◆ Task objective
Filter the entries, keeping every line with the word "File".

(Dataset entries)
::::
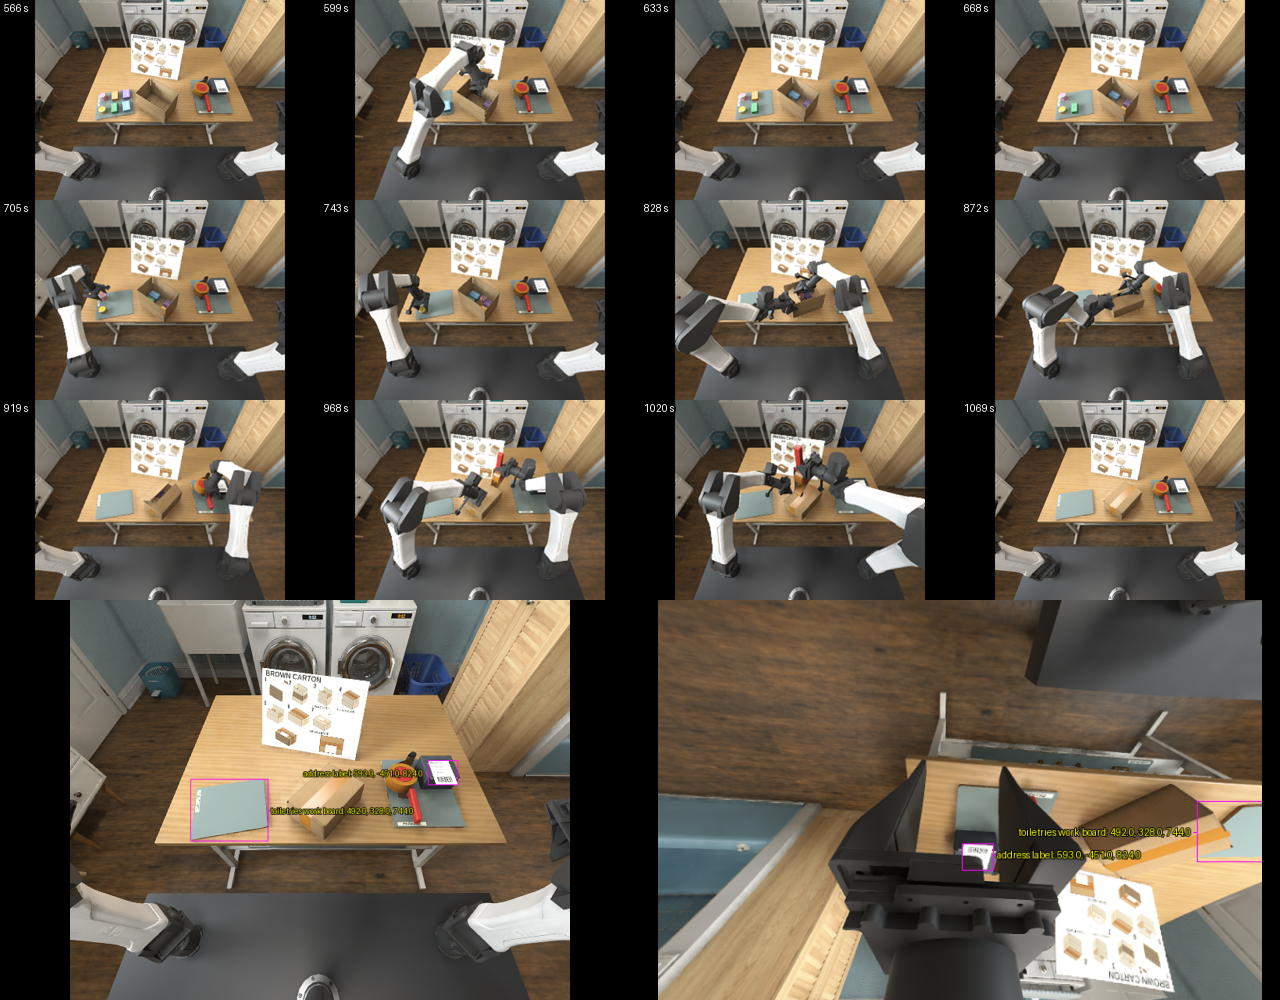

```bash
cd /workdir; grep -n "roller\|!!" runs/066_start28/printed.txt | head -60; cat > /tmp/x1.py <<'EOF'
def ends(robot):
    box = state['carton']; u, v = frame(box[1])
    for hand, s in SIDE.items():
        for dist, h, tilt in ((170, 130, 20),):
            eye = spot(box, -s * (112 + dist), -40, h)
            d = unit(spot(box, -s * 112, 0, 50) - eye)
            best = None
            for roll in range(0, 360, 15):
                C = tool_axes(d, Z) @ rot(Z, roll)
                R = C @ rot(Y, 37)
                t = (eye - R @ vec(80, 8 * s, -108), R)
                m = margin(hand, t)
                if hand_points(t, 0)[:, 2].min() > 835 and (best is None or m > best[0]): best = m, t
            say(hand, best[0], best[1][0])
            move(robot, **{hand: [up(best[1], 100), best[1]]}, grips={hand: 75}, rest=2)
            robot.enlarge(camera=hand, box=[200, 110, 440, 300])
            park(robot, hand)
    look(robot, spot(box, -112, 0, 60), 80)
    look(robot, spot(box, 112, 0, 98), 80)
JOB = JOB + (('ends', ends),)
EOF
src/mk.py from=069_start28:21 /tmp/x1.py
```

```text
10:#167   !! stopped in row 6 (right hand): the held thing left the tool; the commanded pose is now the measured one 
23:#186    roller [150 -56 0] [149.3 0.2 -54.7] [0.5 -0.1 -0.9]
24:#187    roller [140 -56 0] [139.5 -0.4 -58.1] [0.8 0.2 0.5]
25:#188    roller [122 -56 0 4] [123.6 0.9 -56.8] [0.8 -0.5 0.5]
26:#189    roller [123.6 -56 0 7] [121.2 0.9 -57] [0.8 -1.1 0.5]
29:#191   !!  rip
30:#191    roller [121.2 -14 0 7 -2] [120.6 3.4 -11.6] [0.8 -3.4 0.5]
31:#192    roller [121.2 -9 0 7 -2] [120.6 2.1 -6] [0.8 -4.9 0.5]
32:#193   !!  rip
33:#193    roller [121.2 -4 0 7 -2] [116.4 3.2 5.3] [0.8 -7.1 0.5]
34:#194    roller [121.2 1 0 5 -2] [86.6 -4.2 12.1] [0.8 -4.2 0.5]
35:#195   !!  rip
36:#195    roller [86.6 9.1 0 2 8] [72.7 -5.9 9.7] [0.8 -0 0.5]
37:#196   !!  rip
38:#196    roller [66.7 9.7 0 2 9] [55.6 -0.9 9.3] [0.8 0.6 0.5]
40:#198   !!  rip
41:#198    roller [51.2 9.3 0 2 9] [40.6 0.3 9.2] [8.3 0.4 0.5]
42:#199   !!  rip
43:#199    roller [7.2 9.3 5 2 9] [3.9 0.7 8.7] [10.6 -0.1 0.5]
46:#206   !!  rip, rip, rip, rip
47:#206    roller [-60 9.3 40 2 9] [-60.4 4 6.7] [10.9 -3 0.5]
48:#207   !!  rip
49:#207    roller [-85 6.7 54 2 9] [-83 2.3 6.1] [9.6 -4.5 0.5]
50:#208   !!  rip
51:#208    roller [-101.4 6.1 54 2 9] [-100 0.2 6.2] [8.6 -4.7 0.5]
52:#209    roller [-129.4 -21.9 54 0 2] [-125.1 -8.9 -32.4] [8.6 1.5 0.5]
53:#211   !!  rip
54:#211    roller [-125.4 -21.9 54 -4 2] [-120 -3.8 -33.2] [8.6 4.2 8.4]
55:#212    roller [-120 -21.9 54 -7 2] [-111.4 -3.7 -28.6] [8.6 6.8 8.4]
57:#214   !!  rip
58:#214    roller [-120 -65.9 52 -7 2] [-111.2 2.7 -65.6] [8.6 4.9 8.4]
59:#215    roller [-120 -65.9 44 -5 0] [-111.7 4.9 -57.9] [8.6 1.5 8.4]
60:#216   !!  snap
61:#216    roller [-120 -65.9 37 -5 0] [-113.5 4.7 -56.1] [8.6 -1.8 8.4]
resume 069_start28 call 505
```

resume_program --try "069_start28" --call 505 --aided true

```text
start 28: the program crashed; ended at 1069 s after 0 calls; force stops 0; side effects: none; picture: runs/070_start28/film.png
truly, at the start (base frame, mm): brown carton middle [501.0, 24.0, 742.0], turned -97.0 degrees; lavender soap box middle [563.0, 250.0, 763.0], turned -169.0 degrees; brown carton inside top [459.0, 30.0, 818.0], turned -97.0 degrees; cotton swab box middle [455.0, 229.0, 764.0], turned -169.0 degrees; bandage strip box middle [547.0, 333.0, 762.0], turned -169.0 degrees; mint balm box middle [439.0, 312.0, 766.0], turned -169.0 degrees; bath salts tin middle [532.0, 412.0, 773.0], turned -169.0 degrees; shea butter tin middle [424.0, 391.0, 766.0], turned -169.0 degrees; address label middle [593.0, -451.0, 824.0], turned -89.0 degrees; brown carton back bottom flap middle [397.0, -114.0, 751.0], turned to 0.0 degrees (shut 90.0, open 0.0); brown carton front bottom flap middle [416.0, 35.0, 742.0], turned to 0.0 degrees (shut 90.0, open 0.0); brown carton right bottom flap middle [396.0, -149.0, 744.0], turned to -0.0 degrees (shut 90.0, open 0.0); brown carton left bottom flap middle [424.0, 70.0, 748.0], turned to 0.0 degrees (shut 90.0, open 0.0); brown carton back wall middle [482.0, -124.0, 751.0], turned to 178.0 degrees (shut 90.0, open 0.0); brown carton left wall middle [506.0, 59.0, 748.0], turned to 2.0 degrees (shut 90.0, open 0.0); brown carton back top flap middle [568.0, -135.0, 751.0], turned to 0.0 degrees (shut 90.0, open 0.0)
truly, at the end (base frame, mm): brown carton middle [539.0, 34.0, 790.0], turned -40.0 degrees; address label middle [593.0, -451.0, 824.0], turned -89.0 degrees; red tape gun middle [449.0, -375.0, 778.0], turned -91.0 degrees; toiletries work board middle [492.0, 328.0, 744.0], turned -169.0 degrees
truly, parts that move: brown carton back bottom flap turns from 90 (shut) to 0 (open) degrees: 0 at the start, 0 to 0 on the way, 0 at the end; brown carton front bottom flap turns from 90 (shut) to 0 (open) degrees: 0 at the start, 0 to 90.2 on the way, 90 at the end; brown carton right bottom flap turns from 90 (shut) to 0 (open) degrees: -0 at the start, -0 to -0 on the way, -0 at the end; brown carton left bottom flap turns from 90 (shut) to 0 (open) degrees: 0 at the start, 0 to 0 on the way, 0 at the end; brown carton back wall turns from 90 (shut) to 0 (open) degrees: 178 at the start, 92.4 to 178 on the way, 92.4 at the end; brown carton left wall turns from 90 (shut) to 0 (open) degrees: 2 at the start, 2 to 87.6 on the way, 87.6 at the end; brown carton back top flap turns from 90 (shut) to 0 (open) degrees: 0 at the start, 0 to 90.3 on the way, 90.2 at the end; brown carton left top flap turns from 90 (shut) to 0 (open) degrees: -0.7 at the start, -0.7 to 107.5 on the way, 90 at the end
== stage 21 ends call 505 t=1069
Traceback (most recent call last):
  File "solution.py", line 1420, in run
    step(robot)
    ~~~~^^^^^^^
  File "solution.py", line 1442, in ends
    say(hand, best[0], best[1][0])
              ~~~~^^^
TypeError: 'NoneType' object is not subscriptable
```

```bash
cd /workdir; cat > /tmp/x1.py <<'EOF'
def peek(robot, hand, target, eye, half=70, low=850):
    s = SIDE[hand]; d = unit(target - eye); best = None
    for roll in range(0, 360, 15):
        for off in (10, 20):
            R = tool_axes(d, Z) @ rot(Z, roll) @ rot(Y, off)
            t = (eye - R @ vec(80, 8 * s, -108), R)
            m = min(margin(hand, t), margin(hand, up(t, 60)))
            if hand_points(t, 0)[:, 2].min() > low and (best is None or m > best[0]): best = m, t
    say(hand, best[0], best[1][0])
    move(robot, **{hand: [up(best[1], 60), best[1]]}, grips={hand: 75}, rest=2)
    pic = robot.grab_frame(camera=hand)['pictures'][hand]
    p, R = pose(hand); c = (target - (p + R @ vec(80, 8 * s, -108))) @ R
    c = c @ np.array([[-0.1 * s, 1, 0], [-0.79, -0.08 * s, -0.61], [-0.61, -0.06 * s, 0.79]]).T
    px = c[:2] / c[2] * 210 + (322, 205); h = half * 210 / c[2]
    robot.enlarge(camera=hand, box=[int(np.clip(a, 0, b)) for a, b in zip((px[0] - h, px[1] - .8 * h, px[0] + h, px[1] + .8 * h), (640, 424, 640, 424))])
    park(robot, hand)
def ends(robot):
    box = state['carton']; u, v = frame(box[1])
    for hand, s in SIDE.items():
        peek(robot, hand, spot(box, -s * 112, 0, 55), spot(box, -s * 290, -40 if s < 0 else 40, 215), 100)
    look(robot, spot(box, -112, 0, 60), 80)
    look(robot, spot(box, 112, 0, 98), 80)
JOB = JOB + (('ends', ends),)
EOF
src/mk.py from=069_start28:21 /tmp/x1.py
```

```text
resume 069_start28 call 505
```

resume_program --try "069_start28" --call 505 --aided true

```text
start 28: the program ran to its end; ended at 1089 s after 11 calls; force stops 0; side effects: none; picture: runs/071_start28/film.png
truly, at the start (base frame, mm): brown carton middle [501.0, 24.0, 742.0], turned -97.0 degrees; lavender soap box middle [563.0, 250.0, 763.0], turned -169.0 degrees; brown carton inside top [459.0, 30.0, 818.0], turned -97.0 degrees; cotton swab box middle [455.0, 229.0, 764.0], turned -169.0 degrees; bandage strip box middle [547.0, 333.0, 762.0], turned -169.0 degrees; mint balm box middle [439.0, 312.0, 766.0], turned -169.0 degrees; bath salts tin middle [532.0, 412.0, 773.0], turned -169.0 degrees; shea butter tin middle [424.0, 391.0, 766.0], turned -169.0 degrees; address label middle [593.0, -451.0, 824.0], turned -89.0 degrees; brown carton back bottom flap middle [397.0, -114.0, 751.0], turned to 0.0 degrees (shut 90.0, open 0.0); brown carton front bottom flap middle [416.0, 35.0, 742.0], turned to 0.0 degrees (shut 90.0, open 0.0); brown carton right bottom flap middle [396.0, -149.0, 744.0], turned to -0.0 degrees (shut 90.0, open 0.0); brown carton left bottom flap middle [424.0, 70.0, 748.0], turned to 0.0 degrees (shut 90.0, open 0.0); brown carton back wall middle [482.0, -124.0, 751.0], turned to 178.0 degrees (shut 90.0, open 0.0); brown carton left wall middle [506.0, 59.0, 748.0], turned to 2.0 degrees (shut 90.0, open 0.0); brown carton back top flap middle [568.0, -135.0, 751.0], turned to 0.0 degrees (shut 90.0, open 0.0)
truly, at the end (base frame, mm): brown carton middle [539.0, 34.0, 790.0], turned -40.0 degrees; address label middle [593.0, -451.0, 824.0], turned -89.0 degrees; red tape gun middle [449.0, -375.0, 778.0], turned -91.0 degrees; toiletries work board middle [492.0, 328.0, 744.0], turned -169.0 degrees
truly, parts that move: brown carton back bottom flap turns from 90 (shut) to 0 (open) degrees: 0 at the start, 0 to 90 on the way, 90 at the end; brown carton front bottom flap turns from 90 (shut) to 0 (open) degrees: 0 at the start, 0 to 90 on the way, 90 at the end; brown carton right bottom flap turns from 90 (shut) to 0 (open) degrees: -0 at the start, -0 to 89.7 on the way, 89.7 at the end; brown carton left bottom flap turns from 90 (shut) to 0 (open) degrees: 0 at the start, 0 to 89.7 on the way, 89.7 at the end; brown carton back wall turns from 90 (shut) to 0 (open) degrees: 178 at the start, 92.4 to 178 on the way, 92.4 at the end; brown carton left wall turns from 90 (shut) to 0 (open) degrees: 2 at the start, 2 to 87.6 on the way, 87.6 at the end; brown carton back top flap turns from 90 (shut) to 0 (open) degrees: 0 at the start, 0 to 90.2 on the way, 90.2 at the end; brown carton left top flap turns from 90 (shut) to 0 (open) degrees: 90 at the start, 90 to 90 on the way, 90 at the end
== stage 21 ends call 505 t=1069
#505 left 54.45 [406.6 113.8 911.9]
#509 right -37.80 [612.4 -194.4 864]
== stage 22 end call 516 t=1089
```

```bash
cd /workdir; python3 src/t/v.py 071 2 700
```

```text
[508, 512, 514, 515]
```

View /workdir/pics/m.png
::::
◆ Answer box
  File "solution.py", line 1420, in run
  File "solution.py", line 1442, in ends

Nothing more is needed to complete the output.